Tested with:
RH 8.0, PAM 0.75.
Observation:
With pam_mkhomedir.so setup in /etc/pam.d/system-auth:
"session required /lib/security/pam_mkhomedir.so"
in NIS environment the user fails to login trough ssh
due to an error from the module:
PAM-mkhomedir[3517]: unable to create directory /etc/skel
Note: "/etc/skel" is a bug in the module:
_log_err(LOG_DEBUG, "unable to create directory %s",dest);
Should be:
_log_err(LOG_DEBUG, "unable to create directory
%s",source);
The module fails to create the user homedir because the
process runs with the privileges of the user that tries
to login, therefore mkdir will fail since /home is not
user writable by default.
I also tested with:
"su - username" - FAILED.
ftp - PASSED !?
Obvious workaround for this is to change the /home
permissions to 777 (not really a bright idea) or to
chown it to a group that the users are part of and
chmod to 775 (a little bit better).
Notes:
1.Same setup works fine with PAM-0.73 on RH73.
Logged In: NO
err:
_log_err(LOG_DEBUG, "unable to create directory %s",source);
is in the source code and should be:
_log_err(LOG_DEBUG, "unable to create directory %s",dest);
I got it backwards :) sorry.
Logged In: YES
user_id=27418
This problem is caused by changes in SSH, not in libpam: SSH
no longer runs PAM session modules with root privileges,
causing the error you see above. This is generally not
fixable in PAM; either SSH should call session modules with
root privileges, in which case this is an SSH bug; or SSH
should call session modules with the user's privileges, and
what you see is what you get. And for su, no fix is ever
likely to be possible within the PAM framework. See the
mailing list archives for recent discussion of this behavior.

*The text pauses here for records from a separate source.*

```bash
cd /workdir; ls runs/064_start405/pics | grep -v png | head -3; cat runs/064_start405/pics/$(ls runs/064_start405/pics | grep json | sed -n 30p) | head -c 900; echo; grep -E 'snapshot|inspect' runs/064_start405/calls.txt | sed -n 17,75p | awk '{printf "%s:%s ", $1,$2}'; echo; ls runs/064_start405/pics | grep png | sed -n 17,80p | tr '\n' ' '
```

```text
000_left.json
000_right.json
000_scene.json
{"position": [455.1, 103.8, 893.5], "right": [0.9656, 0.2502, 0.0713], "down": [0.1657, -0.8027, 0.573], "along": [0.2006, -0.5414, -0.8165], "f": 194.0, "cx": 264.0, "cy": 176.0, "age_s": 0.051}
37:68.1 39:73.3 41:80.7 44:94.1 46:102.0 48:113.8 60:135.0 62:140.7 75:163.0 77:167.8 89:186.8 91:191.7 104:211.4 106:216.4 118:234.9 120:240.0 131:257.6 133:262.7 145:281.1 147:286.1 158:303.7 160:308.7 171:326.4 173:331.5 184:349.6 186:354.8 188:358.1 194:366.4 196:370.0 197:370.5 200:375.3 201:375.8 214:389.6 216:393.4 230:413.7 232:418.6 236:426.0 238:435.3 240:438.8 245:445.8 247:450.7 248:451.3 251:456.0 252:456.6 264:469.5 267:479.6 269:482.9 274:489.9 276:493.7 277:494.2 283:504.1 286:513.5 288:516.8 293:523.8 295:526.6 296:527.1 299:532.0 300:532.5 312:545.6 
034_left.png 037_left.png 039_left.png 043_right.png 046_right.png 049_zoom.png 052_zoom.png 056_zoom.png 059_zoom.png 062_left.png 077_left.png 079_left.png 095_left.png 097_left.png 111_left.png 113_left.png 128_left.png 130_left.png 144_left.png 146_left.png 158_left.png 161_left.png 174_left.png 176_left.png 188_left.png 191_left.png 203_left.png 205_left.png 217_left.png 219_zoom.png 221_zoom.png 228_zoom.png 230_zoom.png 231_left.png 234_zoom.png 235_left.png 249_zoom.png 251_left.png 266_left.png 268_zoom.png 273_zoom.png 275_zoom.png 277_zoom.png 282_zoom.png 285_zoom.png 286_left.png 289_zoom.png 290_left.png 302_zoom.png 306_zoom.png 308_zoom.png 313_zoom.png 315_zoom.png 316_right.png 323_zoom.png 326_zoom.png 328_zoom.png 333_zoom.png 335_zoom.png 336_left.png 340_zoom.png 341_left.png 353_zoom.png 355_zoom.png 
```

The bug in the error message, OTOH, has been fixed.
Logged In: NO
su also doesn't work, not just sshd. "su" calls, before the
session management code, setfsuid() so that we get at
pam_mkhomedir's mkdir with:
uid=0,gid=0,euid=0,egid=0,fsuid=505,fsgid=0
and mkdir doesn't work...
(505 is the uid of su's target user: this example was root
-> user).
Logged In: YES
user_id=978044
Shouldn't pam_mkhomedir just not assume it's being run as root?